Now scientists already know of two astronomical bodies whose magnetic field flips their poles on occasion. The Sun’s magnetic field flips as a part of its eleven year sunspot cycle. The Earth’s magnetic field also cycles back and forth although the cycle is much longer, the best estimates being about every 200,000 years and we are now overdue for such a flip. See my post of February 8th, 2017 concerning evidence that Earth’s field is currently starting just such a flip. Whether or not other stars and planets, Jupiter perhaps, also flip their magnetic fields is the subject of active research among astronomers and astro-physicists.

Earth’s magnetic field is very messy right now with a big piece of the north pole in the south while bits of the south are poking out of the north. Are these signs that the field is getting ready to flip? (Credit: Extreme Tech)

For the accretion disk of an AGN to flip its magnetic field was unexpected however. The theory put forth by Scepi and his colleagues suggests that new matter being pulled into the accretion disk possesses the opposite orientation of the existing magnetic field, weakening and then flipping it. The team’s calculations showed that the result of the flip would be an increase in the visible and UV spectra at the expense of X-rays, exactly what was observed in 1ES 1927+654.

The light our eyes can see is only a small portion of the Electromagnetic Spectrum. When galaxy 1ES 1929+654 grew in brightness in the visible and ultraviolet parts it also lost intensity in the X-ray portion so the total energy output remained pretty constant! (Credit: NOAA)

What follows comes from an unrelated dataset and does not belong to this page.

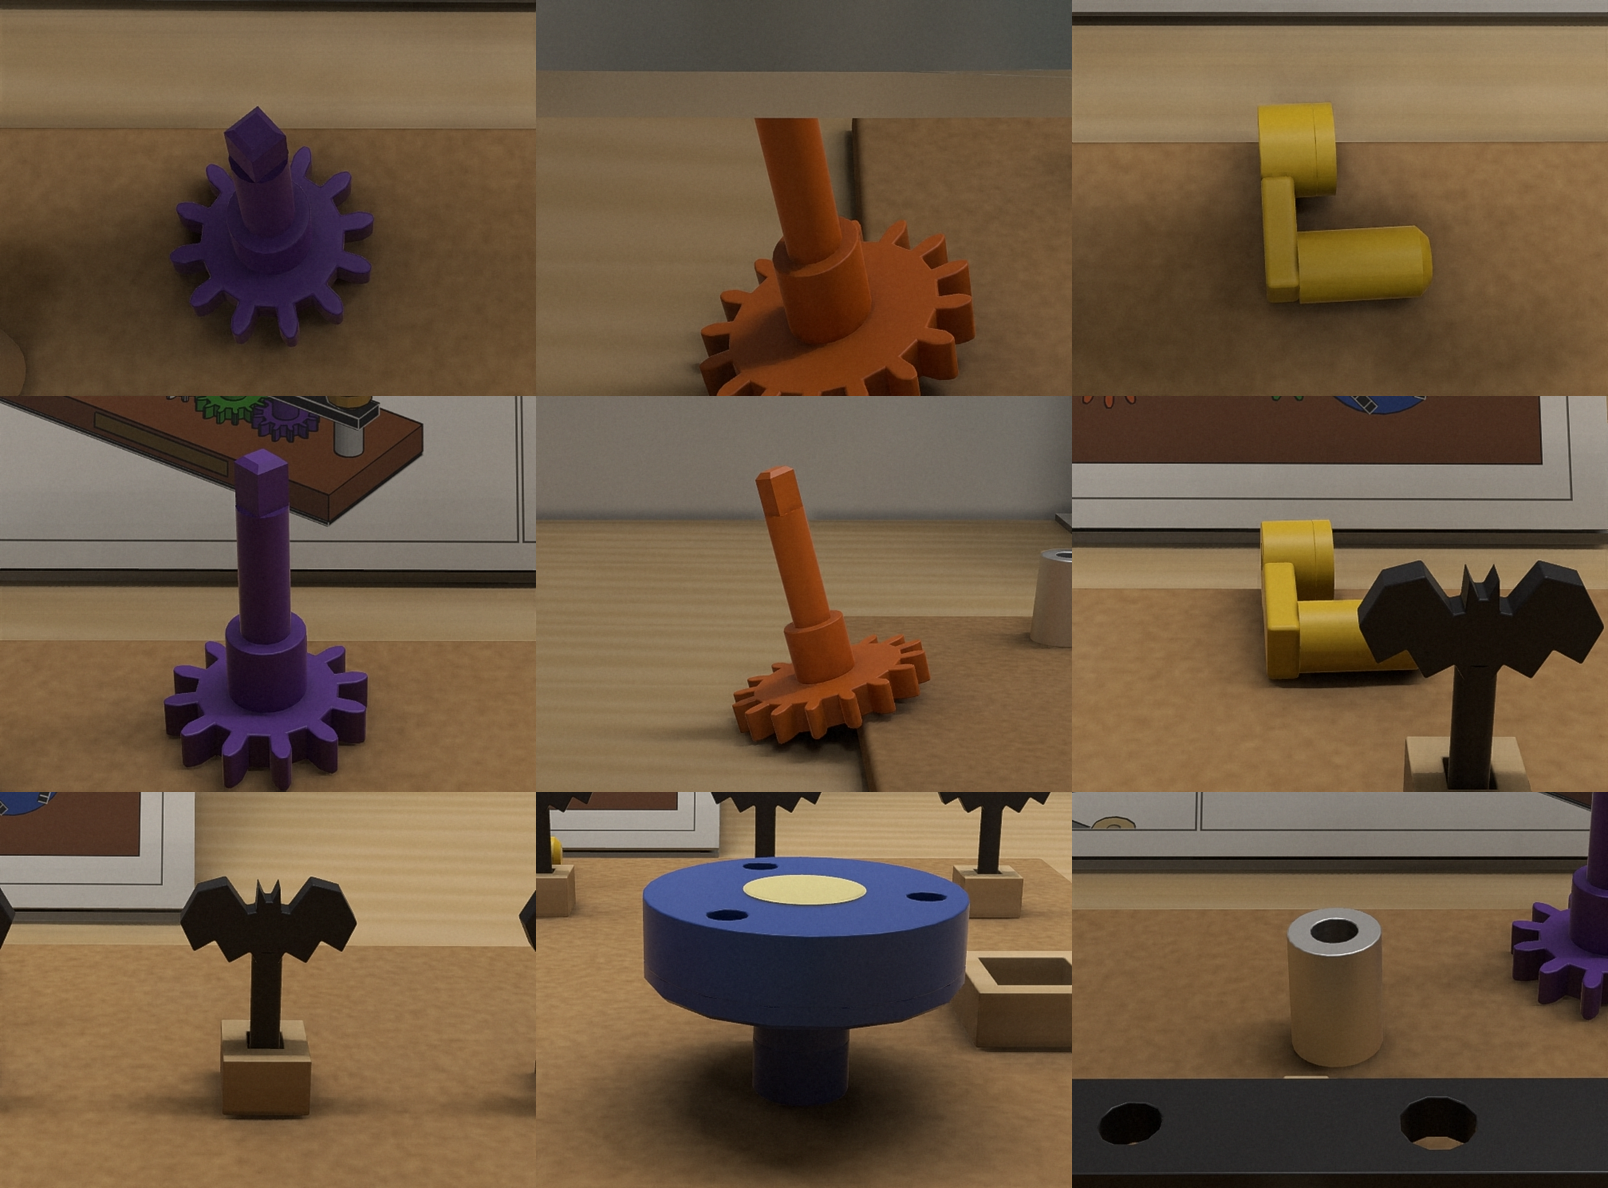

If one AGN can flip its magnetic field can’t others. The behaviour exhibited by 1ES 1927+654 may actually be fairly common, astronomers simply haven’t been looking for it. But they certainly will be now that they know what to look for. I think before long astronomers will have found few more oddly behaving AGN and they will provide more data to help the theorists refine their models of their magnetic fields.

Imaged by the Event Horizon Telescope project, the same team that obtained the first picture of a black hole, here is the Supermassive Black Hole at the center of our own Milky Way galaxy known as Sagittarius A. (Credit: CNN)

Even as I was writing this post the Event Horizon Telescope, the same group who gave us the first picture of a black hole back in 2019, see my post of 17th of April 2019, have accomplished the same feat with the supermassive black hole at the center of our Milky Way galaxy. The black hole, known officially as Sagittarius A, is quiet now, its accretion disk is very small. Nevertheless the information gathered from the new image will tell us a great deal as we continue to try to understand the mysteries of Supermassive Black Holes.